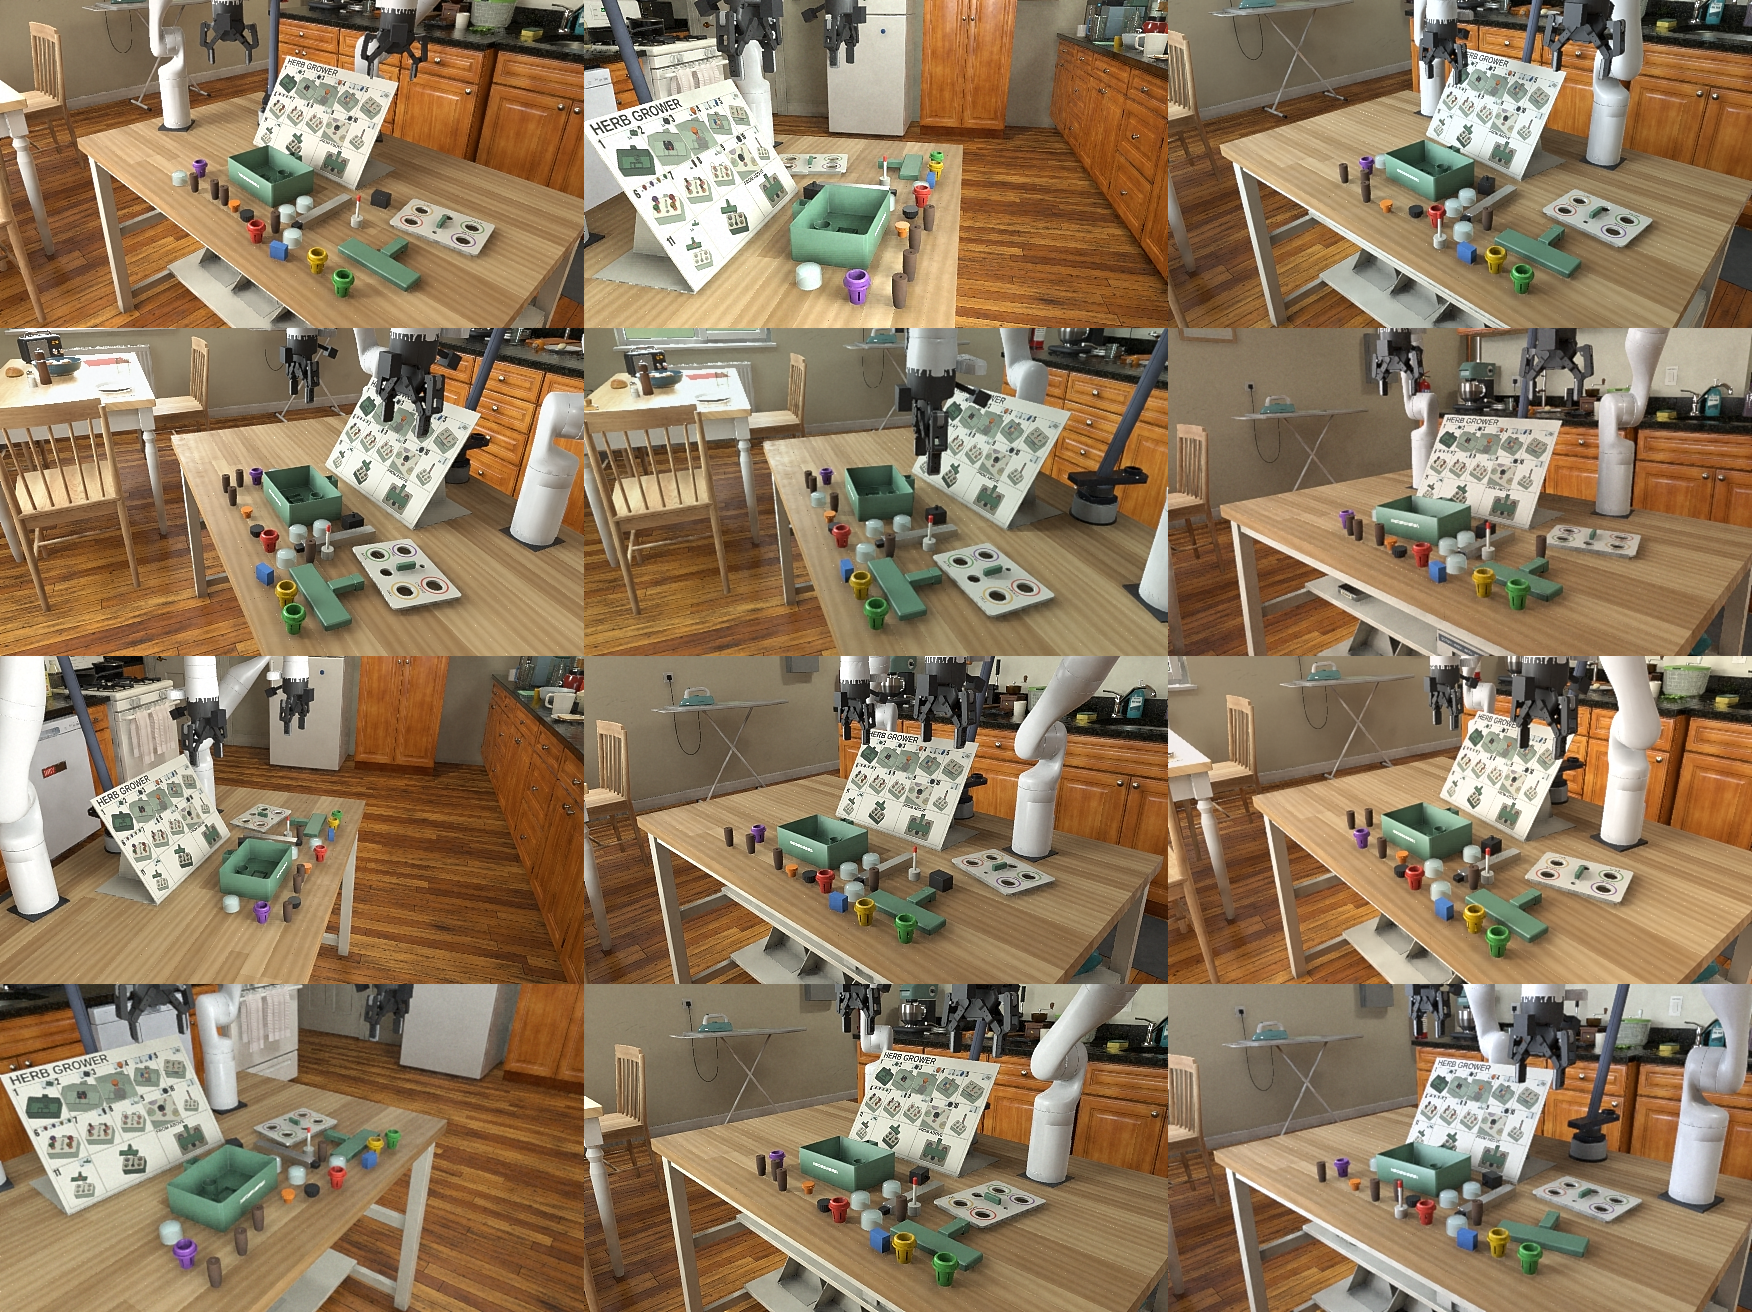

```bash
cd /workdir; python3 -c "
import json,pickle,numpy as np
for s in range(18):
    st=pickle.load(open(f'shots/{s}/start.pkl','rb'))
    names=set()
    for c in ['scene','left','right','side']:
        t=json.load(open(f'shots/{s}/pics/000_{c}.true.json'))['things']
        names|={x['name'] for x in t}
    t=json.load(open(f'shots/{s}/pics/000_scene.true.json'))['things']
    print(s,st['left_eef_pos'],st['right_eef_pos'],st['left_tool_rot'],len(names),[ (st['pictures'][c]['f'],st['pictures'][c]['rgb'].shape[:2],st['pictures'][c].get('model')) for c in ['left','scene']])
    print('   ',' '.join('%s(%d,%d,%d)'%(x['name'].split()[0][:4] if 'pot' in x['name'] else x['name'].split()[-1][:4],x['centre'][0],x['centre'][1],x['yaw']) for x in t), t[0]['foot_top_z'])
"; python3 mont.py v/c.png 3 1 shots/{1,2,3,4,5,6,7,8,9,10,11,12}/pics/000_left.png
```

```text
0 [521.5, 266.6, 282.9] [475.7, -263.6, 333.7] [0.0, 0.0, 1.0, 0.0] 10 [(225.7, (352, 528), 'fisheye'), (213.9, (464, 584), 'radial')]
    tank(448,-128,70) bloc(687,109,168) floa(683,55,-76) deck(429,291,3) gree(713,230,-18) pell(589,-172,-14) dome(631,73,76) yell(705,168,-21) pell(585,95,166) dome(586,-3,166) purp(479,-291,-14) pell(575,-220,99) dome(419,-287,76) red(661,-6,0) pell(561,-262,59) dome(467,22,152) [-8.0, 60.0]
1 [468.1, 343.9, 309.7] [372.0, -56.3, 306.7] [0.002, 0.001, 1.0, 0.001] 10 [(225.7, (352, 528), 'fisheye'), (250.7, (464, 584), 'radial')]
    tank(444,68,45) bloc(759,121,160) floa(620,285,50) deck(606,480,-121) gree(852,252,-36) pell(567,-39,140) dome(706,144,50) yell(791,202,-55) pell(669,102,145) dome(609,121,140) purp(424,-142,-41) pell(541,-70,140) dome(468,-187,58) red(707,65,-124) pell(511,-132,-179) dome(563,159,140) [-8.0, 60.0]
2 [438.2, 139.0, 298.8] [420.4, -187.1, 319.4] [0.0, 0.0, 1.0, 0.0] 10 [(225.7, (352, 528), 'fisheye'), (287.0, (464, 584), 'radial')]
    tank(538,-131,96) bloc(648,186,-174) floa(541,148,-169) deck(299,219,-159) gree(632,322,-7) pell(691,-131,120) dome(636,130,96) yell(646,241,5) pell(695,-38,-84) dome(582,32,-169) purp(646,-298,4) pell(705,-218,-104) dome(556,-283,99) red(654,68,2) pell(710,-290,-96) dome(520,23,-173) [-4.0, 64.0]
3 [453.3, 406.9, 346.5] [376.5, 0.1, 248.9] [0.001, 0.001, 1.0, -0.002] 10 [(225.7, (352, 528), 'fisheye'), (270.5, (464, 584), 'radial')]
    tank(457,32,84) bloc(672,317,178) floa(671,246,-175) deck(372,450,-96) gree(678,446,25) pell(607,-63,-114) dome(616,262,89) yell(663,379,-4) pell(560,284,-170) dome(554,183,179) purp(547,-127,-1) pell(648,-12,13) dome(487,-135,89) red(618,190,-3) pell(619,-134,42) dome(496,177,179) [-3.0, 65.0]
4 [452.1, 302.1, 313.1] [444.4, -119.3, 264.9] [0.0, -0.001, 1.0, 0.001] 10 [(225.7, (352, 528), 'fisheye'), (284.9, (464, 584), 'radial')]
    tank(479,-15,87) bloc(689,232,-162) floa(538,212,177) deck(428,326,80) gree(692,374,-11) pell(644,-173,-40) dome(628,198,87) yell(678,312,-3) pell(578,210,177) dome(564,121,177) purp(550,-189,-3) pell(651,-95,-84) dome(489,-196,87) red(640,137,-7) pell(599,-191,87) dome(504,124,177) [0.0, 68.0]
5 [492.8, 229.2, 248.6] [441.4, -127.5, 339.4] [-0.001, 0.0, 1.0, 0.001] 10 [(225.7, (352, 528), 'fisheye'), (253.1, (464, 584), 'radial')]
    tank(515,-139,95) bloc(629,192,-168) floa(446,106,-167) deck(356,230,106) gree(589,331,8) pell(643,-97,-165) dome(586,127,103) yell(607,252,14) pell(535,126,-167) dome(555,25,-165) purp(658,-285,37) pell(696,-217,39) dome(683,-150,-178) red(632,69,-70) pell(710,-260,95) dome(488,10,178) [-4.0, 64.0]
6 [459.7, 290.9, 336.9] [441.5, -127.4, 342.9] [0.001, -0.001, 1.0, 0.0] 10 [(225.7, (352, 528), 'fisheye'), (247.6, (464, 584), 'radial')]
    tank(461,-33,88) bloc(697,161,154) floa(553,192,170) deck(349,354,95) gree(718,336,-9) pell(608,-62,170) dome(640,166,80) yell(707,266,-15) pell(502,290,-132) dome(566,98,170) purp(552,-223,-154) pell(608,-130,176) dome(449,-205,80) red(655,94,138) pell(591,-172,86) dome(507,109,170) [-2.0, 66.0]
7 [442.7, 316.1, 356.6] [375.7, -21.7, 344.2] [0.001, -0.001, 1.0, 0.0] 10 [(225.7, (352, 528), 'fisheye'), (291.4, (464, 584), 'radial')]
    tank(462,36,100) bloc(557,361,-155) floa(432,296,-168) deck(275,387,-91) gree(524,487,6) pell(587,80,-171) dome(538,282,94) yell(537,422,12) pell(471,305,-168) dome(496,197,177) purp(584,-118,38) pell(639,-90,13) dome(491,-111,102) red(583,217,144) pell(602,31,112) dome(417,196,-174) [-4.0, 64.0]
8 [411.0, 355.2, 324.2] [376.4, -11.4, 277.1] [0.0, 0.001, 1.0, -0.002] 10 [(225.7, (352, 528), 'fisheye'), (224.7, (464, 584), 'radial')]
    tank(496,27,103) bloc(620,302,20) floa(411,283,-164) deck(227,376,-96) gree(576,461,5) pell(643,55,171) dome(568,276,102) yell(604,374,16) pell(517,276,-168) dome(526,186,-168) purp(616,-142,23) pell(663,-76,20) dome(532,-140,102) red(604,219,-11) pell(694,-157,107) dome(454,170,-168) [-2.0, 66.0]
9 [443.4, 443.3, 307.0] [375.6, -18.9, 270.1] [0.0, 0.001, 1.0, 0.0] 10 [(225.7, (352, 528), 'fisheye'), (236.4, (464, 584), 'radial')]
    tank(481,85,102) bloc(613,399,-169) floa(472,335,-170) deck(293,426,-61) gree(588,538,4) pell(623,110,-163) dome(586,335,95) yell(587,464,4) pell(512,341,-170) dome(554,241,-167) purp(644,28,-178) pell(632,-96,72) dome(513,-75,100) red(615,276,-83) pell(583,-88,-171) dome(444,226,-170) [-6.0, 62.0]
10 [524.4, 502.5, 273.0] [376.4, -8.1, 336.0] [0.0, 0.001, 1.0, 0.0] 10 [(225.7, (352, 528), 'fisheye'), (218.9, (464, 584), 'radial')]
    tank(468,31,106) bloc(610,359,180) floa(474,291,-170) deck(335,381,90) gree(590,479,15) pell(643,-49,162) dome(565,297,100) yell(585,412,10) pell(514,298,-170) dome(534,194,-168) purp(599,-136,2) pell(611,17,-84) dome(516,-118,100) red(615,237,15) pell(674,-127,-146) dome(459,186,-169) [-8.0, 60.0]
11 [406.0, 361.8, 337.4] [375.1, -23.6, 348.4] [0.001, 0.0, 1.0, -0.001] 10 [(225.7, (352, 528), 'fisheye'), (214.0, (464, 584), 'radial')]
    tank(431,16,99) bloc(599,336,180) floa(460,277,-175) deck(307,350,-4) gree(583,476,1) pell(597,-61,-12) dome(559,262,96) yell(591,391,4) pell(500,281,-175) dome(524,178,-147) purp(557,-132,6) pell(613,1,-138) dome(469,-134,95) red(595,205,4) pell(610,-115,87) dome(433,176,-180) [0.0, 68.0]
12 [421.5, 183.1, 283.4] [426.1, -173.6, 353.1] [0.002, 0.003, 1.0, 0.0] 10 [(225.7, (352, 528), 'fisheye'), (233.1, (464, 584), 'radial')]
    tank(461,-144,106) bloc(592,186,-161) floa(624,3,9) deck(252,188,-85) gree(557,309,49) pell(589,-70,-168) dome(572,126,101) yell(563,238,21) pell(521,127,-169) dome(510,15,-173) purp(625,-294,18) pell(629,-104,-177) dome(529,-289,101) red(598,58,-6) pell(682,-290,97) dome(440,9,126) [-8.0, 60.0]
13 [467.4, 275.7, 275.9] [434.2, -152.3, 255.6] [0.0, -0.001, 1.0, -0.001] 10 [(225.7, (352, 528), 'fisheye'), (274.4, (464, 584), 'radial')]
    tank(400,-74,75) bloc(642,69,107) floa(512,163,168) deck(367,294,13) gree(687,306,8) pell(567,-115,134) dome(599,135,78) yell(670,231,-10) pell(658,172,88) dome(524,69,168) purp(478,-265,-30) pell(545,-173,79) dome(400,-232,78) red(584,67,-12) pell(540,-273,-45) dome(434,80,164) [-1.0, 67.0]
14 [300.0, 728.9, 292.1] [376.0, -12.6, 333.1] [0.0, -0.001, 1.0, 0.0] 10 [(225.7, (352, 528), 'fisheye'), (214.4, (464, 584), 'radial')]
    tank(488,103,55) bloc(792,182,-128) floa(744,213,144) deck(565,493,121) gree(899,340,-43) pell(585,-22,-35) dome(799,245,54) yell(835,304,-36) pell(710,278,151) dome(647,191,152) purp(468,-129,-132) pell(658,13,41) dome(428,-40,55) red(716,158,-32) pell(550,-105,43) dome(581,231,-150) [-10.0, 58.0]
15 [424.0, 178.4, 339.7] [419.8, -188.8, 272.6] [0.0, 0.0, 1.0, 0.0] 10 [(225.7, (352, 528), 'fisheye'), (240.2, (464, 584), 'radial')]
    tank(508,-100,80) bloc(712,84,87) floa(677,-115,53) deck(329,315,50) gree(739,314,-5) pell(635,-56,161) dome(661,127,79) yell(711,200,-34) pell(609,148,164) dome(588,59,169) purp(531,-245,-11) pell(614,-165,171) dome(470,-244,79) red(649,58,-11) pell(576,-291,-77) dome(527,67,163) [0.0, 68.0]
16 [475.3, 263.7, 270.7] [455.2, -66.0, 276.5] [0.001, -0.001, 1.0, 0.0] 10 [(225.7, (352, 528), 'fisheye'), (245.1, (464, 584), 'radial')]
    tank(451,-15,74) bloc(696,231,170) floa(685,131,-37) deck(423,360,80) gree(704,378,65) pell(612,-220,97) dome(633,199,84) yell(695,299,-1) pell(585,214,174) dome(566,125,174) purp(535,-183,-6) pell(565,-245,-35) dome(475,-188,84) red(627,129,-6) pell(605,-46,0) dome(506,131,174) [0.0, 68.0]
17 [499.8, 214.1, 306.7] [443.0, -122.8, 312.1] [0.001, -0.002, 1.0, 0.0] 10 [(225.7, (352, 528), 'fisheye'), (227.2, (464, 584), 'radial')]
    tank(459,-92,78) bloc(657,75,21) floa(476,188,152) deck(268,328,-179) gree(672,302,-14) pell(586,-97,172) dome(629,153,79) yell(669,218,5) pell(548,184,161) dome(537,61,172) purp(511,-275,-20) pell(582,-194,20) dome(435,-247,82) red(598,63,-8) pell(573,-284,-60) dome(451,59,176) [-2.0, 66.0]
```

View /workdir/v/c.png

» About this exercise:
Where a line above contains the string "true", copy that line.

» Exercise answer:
        t=json.load(open(f'shots/{s}/pics/000_{c}.true.json'))['things']
    t=json.load(open(f'shots/{s}/pics/000_scene.true.json'))['things']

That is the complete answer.